Jewish synagogues and clergymen have been caring for and supporting people living with HIV for decades. Their presence in the struggle is well known. One person who knows that well is Rabbi Marisa James, director of social justice programming at Congregation Beit Simchat Torah in New York. She explained the historic connection between her faith and HIV and how rabbinical training is now including more discussion about the virus to better prepare future rabbis. "In the early '80s, when gay men began exhibiting symptoms, rabbis and congregations around the city were rejecting them," she said. "They were not sure how to handle it. And so, our synagogue became one of the places where gays in their 20s 30s and 40s came when they knew they were going to need a funeral soon and a rabbi soon. Things are better than they were, but we have so much farther to go. We actually put together a toolkit to train future rabbis on how to have those conversations when they go out into the community. Making sure that the people in our communities living with HIV know that they do not need to hide their status. They can be absolutely open about who they are and be loved and supported."
The Bahá'í faith has no official stance on HIV and AIDS. But that did not stop Katharine Kripke, Ph.D., from coming before the crowd to speak about the virus from her faith's lens. She educated the audience about the principles and background of the Bahá'í faith and spoke about how they connect religion and science. "We believe in the harmony of science and religion," she said. "There are principles in the Bahá'í teachings that are applicable to HIV and AIDS. People living with HIV are often from the most vulnerable communities in society.
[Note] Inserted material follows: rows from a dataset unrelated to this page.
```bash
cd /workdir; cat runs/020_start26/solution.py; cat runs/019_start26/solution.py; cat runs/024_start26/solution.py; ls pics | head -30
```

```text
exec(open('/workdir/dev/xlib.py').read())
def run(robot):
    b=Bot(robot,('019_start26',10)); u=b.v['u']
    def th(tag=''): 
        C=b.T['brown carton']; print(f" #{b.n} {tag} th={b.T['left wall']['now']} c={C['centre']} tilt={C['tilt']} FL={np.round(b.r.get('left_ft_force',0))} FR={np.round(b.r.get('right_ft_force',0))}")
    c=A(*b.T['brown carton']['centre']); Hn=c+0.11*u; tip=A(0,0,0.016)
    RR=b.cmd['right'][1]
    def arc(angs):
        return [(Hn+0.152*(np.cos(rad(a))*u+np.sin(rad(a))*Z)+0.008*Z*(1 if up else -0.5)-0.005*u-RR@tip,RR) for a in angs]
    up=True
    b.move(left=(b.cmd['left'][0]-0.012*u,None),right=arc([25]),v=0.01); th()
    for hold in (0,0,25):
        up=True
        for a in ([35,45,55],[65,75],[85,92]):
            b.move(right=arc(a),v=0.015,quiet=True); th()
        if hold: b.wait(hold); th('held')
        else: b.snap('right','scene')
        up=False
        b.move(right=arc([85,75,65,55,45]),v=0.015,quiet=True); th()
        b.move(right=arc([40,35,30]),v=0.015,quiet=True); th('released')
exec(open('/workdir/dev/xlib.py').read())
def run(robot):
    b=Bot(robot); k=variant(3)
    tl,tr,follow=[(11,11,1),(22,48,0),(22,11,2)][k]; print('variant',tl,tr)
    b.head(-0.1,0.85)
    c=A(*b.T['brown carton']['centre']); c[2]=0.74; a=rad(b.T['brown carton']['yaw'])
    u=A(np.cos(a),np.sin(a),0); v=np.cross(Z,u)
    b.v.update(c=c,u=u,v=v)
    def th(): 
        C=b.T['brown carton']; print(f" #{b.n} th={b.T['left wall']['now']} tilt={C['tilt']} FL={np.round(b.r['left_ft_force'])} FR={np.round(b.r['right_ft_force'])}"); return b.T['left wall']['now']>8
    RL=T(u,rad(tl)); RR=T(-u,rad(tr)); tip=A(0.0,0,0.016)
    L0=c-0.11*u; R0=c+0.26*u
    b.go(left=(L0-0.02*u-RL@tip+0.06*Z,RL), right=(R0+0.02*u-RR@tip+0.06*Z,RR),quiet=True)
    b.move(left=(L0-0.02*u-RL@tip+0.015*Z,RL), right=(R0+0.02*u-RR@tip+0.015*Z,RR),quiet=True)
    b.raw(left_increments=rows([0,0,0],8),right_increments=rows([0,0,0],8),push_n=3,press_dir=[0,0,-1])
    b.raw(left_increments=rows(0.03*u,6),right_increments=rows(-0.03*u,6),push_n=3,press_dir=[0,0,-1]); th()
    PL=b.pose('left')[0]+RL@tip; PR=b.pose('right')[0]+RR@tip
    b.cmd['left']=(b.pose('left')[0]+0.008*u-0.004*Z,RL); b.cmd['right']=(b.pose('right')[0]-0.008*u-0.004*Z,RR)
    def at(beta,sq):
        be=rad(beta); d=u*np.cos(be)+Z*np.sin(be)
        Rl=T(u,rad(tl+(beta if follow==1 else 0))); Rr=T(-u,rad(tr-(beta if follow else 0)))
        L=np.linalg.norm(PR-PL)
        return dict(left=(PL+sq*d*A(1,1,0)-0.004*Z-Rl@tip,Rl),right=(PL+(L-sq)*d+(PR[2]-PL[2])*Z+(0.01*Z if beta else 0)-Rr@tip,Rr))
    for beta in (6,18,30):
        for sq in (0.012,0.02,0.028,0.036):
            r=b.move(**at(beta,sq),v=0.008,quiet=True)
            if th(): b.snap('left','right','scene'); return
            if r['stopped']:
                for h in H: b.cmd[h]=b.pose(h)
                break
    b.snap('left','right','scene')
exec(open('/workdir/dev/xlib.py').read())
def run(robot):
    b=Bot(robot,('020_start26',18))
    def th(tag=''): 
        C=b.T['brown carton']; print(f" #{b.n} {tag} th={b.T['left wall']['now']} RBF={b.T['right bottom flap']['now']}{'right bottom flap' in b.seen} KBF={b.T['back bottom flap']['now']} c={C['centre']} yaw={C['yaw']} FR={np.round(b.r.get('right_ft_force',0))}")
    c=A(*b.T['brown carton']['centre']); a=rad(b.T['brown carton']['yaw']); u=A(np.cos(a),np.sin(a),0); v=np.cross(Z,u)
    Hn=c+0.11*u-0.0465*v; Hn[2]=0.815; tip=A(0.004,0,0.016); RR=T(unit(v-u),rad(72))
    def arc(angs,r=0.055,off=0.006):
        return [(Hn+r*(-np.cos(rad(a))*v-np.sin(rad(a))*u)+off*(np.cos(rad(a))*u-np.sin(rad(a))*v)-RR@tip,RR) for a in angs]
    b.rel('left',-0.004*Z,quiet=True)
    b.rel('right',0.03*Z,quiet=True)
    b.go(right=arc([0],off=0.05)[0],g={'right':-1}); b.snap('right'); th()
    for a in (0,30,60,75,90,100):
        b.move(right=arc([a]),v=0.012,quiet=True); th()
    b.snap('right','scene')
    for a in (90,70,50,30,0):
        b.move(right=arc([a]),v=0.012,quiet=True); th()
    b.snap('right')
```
The Bahá'í faith teaches the importance of caring for the vulnerable and the sick and standing up for victims of oppression. We address both the spiritual and the scientific and medical aspects of the epidemic in a coherent way."
When it's all said and done, education, respect and tolerance will break down many barriers to finding a cure. It starts with a conversation. May National Faith HIV and AIDS Awareness Day one day grow into many days of collaboration to defeat ignorance, the common enemy of all faiths and diseases.